Das Versandhaus will sich mit einer Insolvenz in Eigenverantwortung neu aufstellen. Dafür wurde der Sanierungsexperte Marcus Katholing als Chief Restructuring Officer ins Haus geholt; er soll in den kommenden Monaten die internen Prozesse optimieren. Was das für die Mitarbeiter bedeutet, ist noch offen. Der Geschäftsbetrieb läuft fürs Erste vollumfänglich weiter.
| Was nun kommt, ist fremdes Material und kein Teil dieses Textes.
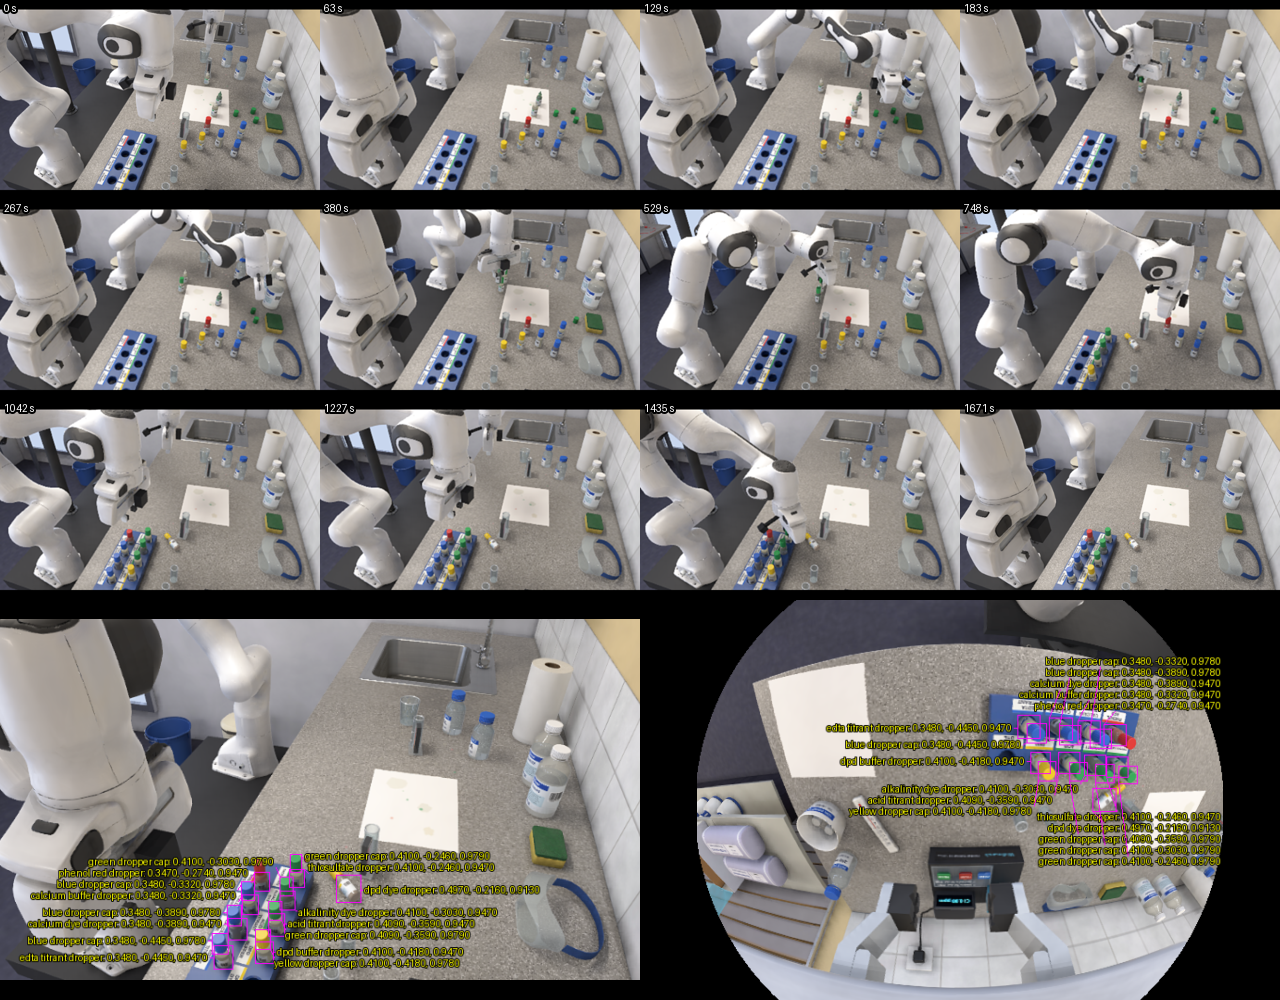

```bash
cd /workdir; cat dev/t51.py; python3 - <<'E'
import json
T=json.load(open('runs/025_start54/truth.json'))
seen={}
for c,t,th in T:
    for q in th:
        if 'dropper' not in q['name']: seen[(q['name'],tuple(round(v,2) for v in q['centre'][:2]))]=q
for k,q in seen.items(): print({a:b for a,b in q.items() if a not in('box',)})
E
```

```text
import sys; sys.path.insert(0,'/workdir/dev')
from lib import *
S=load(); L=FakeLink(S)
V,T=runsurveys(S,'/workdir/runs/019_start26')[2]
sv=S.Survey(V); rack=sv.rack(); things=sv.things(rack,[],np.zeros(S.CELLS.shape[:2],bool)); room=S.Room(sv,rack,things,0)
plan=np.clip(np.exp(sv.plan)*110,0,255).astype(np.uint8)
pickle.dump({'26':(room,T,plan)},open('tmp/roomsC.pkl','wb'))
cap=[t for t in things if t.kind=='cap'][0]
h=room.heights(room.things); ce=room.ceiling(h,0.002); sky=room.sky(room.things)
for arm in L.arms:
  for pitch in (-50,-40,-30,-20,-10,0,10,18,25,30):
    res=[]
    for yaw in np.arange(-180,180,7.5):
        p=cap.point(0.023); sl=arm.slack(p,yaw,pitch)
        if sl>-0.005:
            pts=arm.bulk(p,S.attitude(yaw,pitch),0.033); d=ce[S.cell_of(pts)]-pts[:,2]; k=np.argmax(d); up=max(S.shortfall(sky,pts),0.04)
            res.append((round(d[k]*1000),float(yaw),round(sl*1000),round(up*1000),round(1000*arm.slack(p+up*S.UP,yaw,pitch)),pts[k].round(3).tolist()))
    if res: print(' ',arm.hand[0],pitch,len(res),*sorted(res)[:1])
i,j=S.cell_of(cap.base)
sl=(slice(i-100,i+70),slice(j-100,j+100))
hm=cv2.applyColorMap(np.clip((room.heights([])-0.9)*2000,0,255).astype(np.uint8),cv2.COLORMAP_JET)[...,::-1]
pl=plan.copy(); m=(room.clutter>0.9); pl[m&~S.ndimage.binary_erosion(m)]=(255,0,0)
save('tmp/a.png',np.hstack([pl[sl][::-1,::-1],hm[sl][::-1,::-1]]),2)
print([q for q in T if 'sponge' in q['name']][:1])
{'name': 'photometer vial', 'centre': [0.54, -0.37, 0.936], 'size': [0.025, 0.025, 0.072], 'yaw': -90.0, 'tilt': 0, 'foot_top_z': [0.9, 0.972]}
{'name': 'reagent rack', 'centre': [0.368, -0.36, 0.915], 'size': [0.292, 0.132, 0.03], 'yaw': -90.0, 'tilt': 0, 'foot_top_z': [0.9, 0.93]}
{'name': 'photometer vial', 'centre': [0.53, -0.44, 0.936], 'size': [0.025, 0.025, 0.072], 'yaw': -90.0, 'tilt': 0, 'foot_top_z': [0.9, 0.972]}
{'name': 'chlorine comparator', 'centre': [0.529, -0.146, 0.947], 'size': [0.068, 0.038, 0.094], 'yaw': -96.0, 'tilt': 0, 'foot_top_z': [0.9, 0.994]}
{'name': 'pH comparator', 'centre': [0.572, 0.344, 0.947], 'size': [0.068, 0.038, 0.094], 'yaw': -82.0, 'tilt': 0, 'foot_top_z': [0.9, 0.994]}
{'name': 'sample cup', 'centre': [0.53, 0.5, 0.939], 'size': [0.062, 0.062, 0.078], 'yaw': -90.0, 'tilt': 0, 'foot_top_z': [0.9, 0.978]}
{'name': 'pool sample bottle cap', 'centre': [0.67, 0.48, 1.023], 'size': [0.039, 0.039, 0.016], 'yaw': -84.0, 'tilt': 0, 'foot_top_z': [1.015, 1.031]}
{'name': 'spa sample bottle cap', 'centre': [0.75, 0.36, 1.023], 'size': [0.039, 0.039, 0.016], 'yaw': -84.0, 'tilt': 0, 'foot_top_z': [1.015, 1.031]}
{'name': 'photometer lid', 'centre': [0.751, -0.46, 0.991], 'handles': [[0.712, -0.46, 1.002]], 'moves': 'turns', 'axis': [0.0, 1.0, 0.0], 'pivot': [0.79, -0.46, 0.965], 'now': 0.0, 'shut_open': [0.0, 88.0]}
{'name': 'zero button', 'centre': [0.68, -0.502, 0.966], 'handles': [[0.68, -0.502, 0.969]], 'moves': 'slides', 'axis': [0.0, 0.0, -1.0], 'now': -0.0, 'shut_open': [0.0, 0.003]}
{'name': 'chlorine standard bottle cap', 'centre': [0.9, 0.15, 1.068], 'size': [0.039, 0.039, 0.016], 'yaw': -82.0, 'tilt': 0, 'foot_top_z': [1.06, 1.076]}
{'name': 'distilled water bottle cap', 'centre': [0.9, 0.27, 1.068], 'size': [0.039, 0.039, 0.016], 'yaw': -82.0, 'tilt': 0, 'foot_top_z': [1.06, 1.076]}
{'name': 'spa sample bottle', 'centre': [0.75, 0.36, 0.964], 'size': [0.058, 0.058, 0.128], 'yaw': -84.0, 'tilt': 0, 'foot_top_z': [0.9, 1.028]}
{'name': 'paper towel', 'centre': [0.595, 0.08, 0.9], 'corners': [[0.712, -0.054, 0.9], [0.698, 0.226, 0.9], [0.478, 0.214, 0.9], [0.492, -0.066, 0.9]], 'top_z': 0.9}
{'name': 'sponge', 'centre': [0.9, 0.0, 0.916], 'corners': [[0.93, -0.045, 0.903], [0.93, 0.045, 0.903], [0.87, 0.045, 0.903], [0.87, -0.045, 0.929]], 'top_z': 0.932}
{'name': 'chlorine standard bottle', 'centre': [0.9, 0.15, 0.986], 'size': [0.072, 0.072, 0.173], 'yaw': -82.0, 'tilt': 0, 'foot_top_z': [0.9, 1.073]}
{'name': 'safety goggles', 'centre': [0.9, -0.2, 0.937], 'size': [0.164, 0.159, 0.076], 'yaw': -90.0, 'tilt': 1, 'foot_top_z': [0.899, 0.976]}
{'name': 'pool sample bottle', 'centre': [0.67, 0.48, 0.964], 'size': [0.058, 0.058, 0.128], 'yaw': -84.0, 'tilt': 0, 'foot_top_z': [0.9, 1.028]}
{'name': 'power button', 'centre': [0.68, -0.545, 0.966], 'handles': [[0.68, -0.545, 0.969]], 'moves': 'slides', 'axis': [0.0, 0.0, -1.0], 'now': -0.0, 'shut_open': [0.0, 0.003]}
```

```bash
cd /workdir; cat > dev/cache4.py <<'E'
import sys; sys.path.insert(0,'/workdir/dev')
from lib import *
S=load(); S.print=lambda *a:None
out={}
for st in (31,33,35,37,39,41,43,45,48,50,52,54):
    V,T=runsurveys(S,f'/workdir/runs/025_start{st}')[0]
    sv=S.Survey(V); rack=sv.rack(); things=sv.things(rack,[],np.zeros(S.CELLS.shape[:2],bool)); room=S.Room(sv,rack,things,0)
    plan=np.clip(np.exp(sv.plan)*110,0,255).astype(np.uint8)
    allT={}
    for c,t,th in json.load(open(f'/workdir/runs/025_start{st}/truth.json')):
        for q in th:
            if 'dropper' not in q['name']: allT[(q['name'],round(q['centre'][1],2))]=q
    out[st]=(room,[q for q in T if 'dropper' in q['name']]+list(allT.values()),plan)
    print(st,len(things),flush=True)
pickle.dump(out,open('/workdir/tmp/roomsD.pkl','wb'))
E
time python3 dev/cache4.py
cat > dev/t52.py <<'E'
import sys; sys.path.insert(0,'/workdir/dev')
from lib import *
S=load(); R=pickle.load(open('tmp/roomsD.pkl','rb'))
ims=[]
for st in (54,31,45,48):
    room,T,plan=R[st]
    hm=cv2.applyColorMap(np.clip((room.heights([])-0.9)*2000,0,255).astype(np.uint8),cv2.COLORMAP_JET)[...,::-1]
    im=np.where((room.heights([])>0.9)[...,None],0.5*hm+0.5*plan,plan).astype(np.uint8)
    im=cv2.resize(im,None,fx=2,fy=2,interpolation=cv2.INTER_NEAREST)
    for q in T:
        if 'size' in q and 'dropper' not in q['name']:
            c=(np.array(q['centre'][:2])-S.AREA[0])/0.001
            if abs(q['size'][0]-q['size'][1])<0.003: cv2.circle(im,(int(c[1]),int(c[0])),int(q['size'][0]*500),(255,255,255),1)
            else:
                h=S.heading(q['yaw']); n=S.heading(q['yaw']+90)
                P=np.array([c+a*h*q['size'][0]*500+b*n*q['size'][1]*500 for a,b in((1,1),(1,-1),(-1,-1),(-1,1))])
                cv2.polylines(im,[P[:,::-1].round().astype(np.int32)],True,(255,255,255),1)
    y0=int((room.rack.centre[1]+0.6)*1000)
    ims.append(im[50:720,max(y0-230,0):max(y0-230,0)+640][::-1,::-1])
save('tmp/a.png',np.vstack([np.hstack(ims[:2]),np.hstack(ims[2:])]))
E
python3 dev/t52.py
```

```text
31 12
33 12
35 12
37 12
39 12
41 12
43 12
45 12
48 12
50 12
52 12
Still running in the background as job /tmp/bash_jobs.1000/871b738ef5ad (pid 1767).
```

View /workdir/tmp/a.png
„Wir haben uns entschieden, die Klingel-Gruppe im Rahmen der Eigenverwaltung zu sanieren und den notwendigen Transformationsprozess zu beschleunigen“, so Dr. Sven Axel Groos, Vorsitzender der Geschäftsführung. Der Antrag auf Eigenverwaltung sei zu einem frühen Zeitpunkt gestellt worden, damit die Sanierungschancen bestmöglich genutzt werden könnten, so das Unternehmen. Zum vorläufigen Sachwalter bestellt ist Rechtsanwalt Martin Mucha von der überregional tätigen Kanzlei Grub Brugger. Er sagt: „Die Eigenverwaltung ist ein wirksames Instrument, um Unternehmen gewissenhaft zu sanieren. Wir werden die drei Verfahren bestmöglich im Sinne der Gläubiger begleiten.“

Die Klingel-Gruppe gehört mit einem Umsatz von knapp einer Milliarde Euro zu den größten Mode-Plattformen Deutschland und führt 14 Marken, darunter Klingel, Wenz, Mona, Alba Moda und Happy Size. Zielgruppe sind die sogenannten „Best Ager“. Mehr als 3,3 Millionen Kunden, die meisten im Alter zwischen 55 und 70 Jahren, nutzen das Klingel-Angebot. Etwa die Hälfte ihrer Umsätze generiert die Gruppe im E-Commerce.